Cortical slow wave sleep
Although I’m trying to avoid the cortex as long as possible, studies use cortical slow waves as a sleep marker, so it’s inescapable. Cortical slow waves are globally synchronized neuron firing between around 0.5Hz to 4Hz. The slow wave firing has no information content, but the oscillations may help clear the cortex of metabolic toxins.
During wake, neurons expend to fill the intercellular space because of the neuron’s ion gradients. Filling the intercellular space means the CSF (cerebral-spinal fluid) can’t clear metabolic toxins [Xie et al 2013]. Slow wave sleep shrinks the neurons allowing fluid to fill the intercellular space, and the oscillations may even help with fluid circulation [Fultz et al 2019].
Cortical sleep appears strongly coupled to astrocytes. Astrocyte calcium precedes slow waves in the cortex [Poskanzer and Yuste 2016]. Astrocytes may even organized SWS waves across the cortex, using electrical gap junctions to connect to astrocyte neighbors [Vaidyanathan et al 2021].

The above diagram shows a simplified cortical wake circuit, although the cortex is also affected by wake neurotransmitters norepinephrine, serotonin and dopamine. In this model the cortex is mostly an appendage of the brainstem sleep circuit, waking when the brainstem wakes.
P.bf (basal forebrain) is a set of GABA and ACh nuclei that activate the cortex, hippocampus, and olfactory bulb. Although P.bf is identified by its ACh neurons, the GABA projections seem to be more important for wake.

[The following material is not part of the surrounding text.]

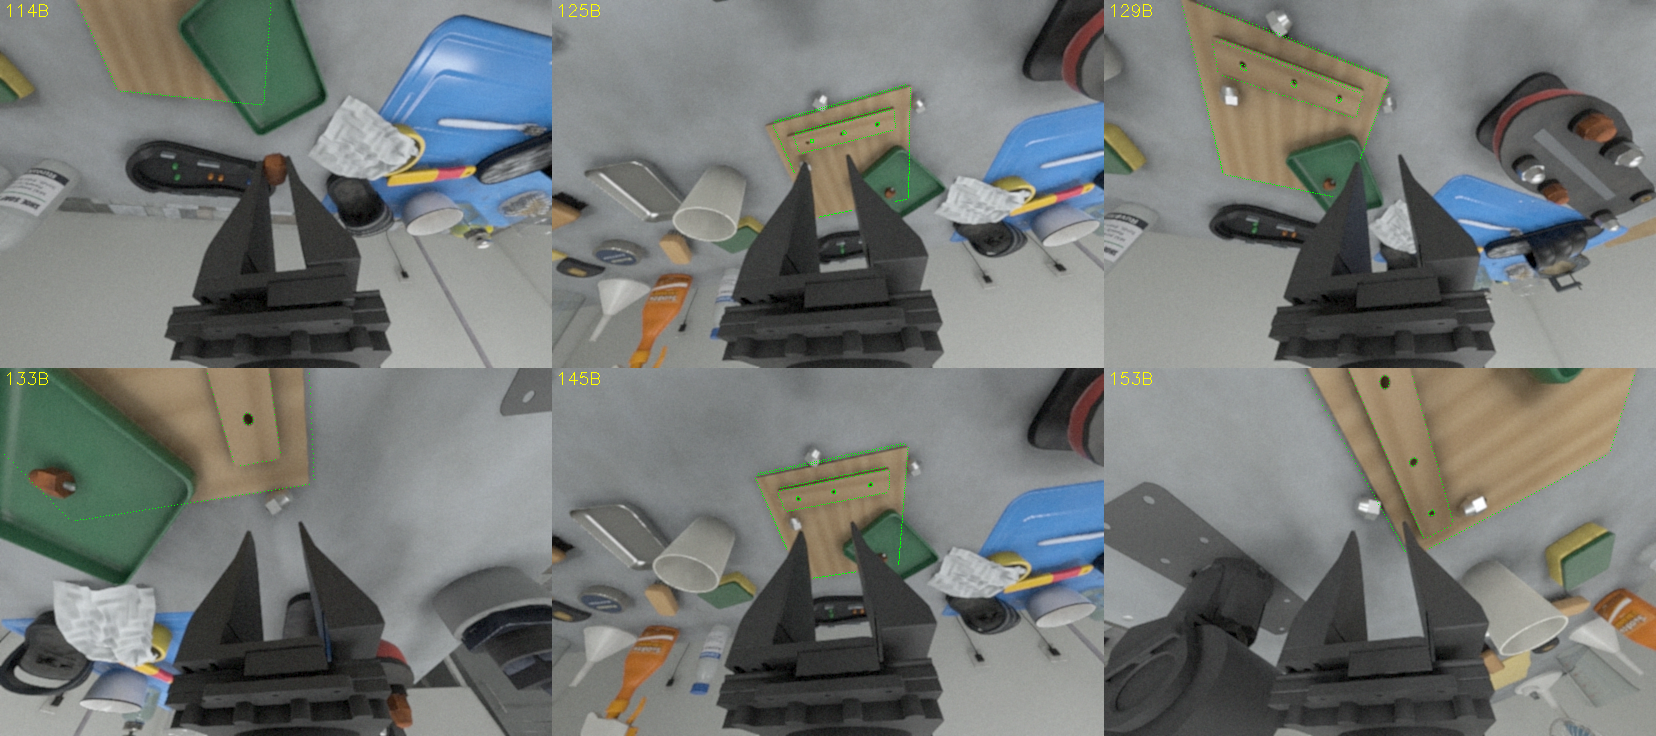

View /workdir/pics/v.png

Notes: Local cortical sleep pressure is signaled with GABA [Alfonsa et al 2023]. Parts of the cortex can sleep independently [Krueger et al 2013].
Ppt and P.ldt ACh and wake
Although I’ve lumped Ppt (pedunculopontine nucleus) and P.ldt (laterodorsal tegmental nucleus) with the “V” wake promoting areas, they deserve a special mention because of their connection and similarity with P.bf. Ppt and P.ldt are ACh ganglia near the isthmus midbrain-hindbrain boundary. Ppt is part of the MLR, showing the tight connection between locomotion and wake. Ppt feeds into P.bf, the striatum, and other locomotive regions like H.stn.
Interestingly, all Ppt neurons self-generate gamma oscillations through intrinsic channels [Garcia-Rill et al 2015]. So it could be an ignition source of gamma activation in the striatum and cortex.